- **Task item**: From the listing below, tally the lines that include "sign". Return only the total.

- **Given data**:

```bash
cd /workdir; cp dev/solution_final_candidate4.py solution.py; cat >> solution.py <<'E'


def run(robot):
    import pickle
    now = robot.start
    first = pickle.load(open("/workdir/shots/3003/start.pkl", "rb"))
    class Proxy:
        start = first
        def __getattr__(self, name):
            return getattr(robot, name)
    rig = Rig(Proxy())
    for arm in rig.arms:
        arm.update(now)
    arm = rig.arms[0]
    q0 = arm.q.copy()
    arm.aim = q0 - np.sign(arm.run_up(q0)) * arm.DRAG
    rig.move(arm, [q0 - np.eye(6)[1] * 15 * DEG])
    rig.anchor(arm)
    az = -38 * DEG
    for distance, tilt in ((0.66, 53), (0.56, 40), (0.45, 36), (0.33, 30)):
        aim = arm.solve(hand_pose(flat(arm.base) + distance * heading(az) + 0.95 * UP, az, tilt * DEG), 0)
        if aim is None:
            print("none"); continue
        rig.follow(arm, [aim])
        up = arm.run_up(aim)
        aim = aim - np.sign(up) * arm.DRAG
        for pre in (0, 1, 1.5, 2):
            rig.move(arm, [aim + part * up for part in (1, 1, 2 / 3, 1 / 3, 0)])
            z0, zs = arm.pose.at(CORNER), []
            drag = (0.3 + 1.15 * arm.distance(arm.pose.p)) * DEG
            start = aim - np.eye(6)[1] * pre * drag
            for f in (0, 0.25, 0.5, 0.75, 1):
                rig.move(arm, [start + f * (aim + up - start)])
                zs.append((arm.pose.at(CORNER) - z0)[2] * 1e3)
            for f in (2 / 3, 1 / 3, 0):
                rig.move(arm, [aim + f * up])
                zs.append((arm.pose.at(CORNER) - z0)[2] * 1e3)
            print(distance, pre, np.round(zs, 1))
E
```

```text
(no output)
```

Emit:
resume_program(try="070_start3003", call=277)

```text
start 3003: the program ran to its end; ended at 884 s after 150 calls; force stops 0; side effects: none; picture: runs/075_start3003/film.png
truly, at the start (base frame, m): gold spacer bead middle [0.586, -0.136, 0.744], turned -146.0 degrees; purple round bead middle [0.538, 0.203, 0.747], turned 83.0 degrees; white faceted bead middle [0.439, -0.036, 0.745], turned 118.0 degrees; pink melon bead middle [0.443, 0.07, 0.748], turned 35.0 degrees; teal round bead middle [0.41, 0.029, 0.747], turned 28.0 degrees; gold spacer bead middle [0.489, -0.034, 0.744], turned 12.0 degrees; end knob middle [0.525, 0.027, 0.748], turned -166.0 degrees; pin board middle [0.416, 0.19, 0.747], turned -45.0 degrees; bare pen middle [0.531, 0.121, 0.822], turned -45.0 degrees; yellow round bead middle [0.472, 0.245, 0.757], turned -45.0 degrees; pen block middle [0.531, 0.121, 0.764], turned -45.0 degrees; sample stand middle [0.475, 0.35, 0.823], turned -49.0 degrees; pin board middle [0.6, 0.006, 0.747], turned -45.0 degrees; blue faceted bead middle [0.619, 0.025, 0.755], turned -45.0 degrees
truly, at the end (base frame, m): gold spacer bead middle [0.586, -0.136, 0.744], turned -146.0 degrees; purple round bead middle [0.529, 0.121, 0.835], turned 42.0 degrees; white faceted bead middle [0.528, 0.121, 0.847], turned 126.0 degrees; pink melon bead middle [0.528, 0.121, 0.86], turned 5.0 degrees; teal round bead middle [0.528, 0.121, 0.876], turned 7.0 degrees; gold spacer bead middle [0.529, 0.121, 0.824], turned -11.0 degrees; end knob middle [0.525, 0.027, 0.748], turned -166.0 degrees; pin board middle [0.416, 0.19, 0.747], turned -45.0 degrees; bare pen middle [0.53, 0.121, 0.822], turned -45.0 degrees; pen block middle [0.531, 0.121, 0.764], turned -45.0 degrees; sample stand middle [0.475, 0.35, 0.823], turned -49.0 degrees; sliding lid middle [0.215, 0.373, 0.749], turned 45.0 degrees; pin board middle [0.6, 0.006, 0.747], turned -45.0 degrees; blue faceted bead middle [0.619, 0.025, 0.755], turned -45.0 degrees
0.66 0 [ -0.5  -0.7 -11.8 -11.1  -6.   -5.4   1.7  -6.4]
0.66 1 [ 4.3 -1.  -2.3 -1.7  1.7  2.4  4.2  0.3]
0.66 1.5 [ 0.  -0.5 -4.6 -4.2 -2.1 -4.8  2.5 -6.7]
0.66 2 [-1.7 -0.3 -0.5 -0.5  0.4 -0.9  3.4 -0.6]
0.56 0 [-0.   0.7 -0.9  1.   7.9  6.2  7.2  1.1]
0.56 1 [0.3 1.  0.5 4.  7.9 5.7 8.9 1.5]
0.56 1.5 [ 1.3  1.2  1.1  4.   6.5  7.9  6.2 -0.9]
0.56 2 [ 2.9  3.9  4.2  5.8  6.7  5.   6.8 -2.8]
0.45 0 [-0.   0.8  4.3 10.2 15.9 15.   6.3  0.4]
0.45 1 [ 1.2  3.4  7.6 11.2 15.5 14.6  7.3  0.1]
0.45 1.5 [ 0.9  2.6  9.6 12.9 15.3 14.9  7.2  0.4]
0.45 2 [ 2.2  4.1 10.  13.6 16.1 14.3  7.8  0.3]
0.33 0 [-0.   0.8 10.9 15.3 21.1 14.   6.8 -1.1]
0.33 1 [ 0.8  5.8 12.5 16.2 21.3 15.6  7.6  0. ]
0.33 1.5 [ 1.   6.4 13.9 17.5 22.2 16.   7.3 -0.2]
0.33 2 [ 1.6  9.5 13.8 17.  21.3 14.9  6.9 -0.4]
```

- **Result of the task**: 2